Home   |  Issues  |  The Daily Star Home



The week in re(ar)view

Money cannot directly buy happiness. It does so indirectly through the purchase of PS3, fast cars, ice cream parlours, membership of pimple reduction spa etc. Hence money DOES buy happiness. It's simple math. Heck, money can also make mathematicians agree the previous philosophical statement was math.

Cash cow
If you check out the back page of the 1st January issue you will see this huge cow posing for the camera like a shy superstar. Shy because the cow itself is embarrassed at the asking price of 5 lakhs.

Food drive starts
Last week the anti food adulteration drive started again. Already the magistrates have been filling up the government treasury with oh-so-sweet fines. People still do not learn. Would it cost all that much to properly wash the utensils? Maybe they use imported water so cannot afford to use too much for washing.

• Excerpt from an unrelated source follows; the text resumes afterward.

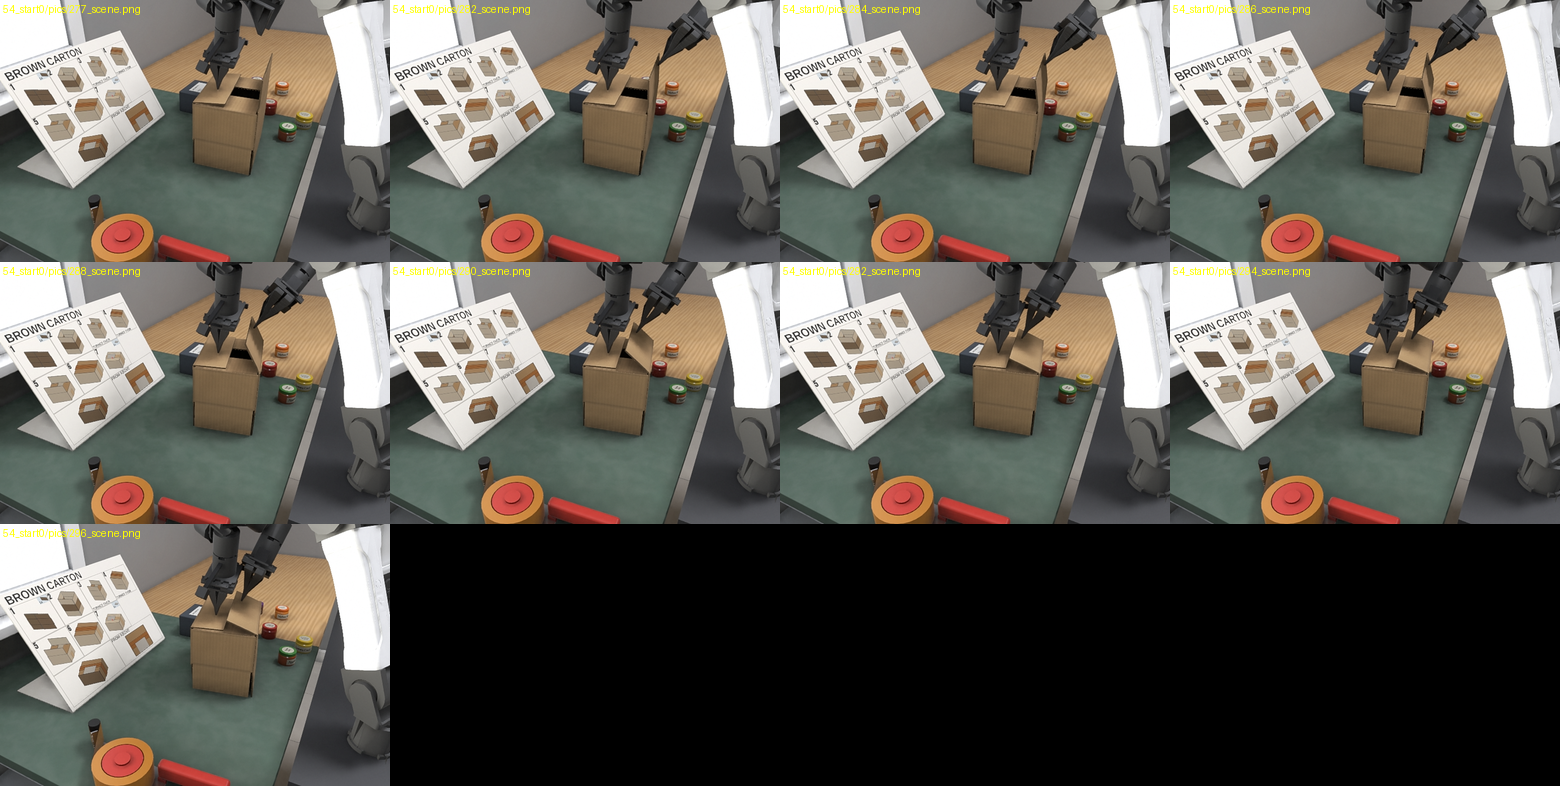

Our Resident Conspiracy Theorist (RCT) has something to say on this matter: We should thank the food vendors who serve us such terrible food. It helps us to develop amazing stomachs that can handle anything. It is said that in the event of a nuclear disaster the only living creatures will be cockroaches. Now you can add Bangladeshis to the list.

Money to be pilfered
27 December there was a report about plans to modernize the police force. Seems Japan is interested in funding Bangldesh with a cool 81 crore taka. Part of the plans include building a digital forensic lab. Let's hope they are simply not buying a digital walk clock and removing the old analog unit. It's a good move as the customary method of preserving evidence by hanging on a tree outside is not a very good idea.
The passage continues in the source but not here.